Сын Марии отворил дверь. Глубокие тени легли вокруг его глаз, но рука была тверда. Он распахнул дверь и, не закрывая ее, не оглядываясь ни на мать, ни на отца, покинул навсегда отчий дом. Он сделал шаг, два и замер — за спиной послышалась тяжелая поступь. Оглянулся — никого. Он потуже затянул утыканный гвоздями кожаный ремень, повязал вокруг головы испачканную кровью зелота повязку и начал спускаться узкими кривыми улочками. Заунывно пролаяла собака; над его головой бесшумно скользнула сова, почувствовавшая приближение дня. Он поспешно миновал еще запертые дома и вышел в сады. Защебетали первые птицы. На одном из огородов старик крутил ворот оросительного колодца, качал воду, — день начинался.

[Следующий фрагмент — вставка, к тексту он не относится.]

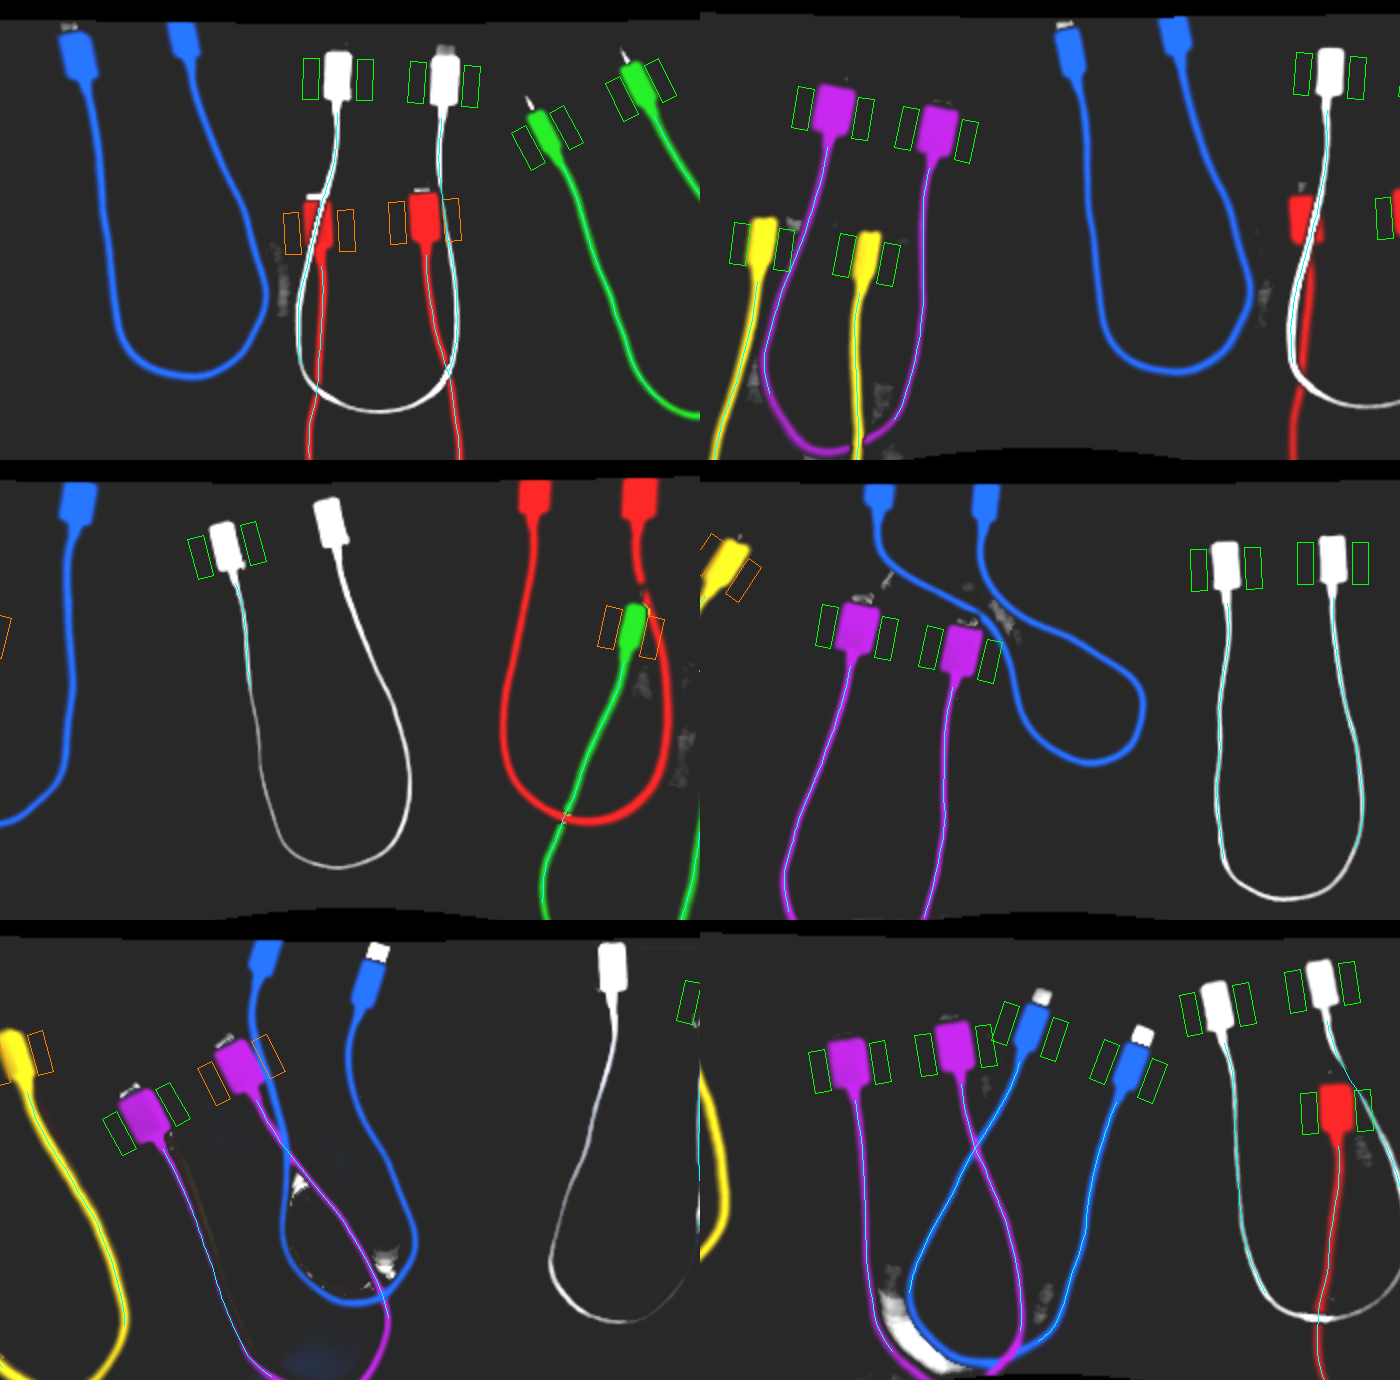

Перед Иисусом лежал долгий путь, на который он вступил без сандалий, посоха и кошеля. Перед ним лежали Кана, Тивериада, Магдала и Капернаум, ему предстояло обогнуть Генисаретское озеро, после чего вступить в пустыню. Он знал, что там находится община простых и праведных людей: они носили белые одежды, не ели мяса, не пили вина и не прикасались к женщинам, — единственное, чем они занимались, так это молитвами. Они были искушенными знахарями и знали свойства трав, известны им были и тайные чары, изгоняющие бесов. Сколько раз его дядя, раввин, глубоко вздыхая, рассказывал ему об этой общине! Он провел там одиннадцать лет, славя Господа и излечивая людей. Но увы! Однажды им овладел искуситель (он ведь тоже всемогущ), Симеон повстречал женщину, оставил святую жизнь, снял белую одежду, женился и родил Магдалину. И поделом ему! Господь по заслугам наказал отступника…

— Туда я и пойду, — пробормотал сын Марии, ускоряя шаг. — Там я и спрячусь.

Какая радость пела в его душе! С двенадцати лет он мечтал уйти из дома, сбежать от родителей, позабыть прошлое, покончить с матушкиными нравоучениями, не слышать больше стонов отца, избавиться от ежедневных мелких забот, убивающих душу; сколько лет мечтал он стряхнуть со своих ног обыденность, как пыль, и обрести мир и покой в пустыне! И сегодня, наконец, он сразу порвал со всем, вырвался из круговерти человеческой жизни и отдался Господу душой и телом. Он обрел спасение!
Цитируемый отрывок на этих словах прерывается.